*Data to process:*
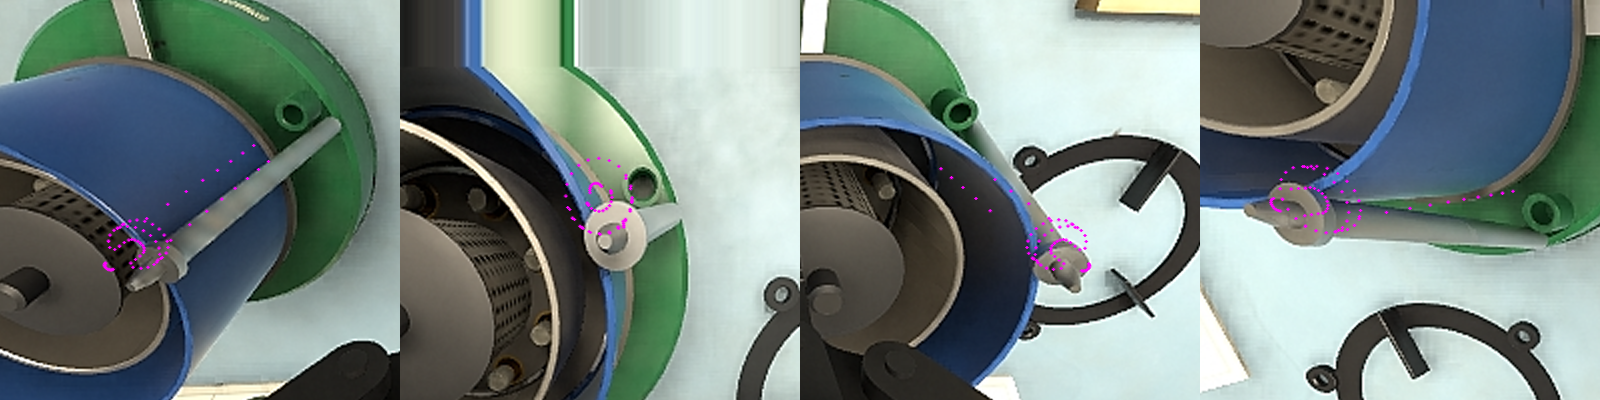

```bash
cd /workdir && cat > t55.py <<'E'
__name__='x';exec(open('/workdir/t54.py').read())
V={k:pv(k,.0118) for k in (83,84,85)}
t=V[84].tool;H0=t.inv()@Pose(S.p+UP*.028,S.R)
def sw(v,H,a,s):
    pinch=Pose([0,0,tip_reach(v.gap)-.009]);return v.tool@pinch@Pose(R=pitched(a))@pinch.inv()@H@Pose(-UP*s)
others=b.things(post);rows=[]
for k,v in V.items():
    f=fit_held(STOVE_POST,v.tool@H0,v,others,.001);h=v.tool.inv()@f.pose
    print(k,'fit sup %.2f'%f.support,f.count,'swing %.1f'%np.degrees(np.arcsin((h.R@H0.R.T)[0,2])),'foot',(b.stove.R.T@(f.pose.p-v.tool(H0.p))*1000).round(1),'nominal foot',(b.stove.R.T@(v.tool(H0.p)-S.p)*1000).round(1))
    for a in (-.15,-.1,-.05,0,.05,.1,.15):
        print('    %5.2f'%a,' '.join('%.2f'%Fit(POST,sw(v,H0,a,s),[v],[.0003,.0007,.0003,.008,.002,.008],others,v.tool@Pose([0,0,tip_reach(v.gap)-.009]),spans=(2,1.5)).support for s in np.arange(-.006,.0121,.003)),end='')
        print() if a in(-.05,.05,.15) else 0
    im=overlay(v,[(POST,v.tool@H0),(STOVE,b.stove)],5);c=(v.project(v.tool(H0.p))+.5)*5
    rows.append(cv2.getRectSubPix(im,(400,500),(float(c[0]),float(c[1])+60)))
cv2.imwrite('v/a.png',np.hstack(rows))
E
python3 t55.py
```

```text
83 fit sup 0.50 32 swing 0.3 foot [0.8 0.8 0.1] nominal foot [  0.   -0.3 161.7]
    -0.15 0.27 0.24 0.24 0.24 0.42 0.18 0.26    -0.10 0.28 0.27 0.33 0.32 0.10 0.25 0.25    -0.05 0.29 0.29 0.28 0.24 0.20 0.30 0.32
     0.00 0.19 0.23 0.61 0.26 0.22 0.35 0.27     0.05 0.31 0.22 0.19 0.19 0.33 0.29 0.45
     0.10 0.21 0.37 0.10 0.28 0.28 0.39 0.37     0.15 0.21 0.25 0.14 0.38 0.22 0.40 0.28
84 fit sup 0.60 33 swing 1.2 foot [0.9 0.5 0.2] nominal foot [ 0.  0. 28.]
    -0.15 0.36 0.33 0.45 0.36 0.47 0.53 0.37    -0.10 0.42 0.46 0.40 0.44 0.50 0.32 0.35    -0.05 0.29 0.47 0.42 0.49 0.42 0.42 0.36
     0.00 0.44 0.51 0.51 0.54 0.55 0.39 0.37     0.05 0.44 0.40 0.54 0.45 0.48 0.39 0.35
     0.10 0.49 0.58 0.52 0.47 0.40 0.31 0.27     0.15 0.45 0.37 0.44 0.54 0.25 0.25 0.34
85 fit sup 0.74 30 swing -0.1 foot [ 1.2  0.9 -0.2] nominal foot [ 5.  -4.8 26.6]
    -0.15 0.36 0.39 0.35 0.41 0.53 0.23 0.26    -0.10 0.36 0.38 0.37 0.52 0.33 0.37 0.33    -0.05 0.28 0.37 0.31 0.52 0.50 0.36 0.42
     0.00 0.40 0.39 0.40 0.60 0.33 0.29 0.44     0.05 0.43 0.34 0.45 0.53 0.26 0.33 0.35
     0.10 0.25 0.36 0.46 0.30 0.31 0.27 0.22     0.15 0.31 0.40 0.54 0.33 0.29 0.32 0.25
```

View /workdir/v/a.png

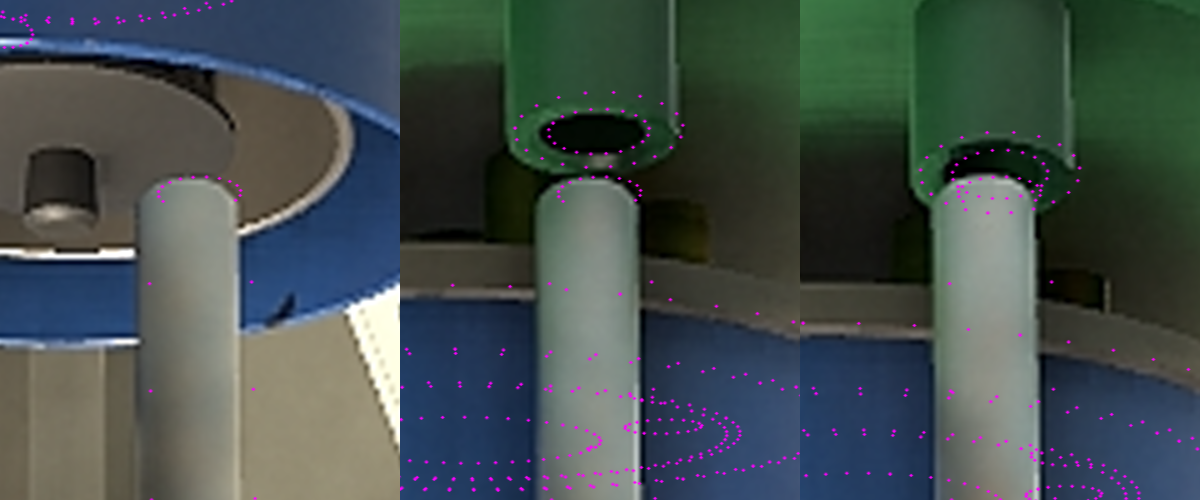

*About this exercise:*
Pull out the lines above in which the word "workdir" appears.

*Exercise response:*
cd /workdir && cat > t55.py <<'E'
__name__='x';exec(open('/workdir/t54.py').read())
View /workdir/v/a.png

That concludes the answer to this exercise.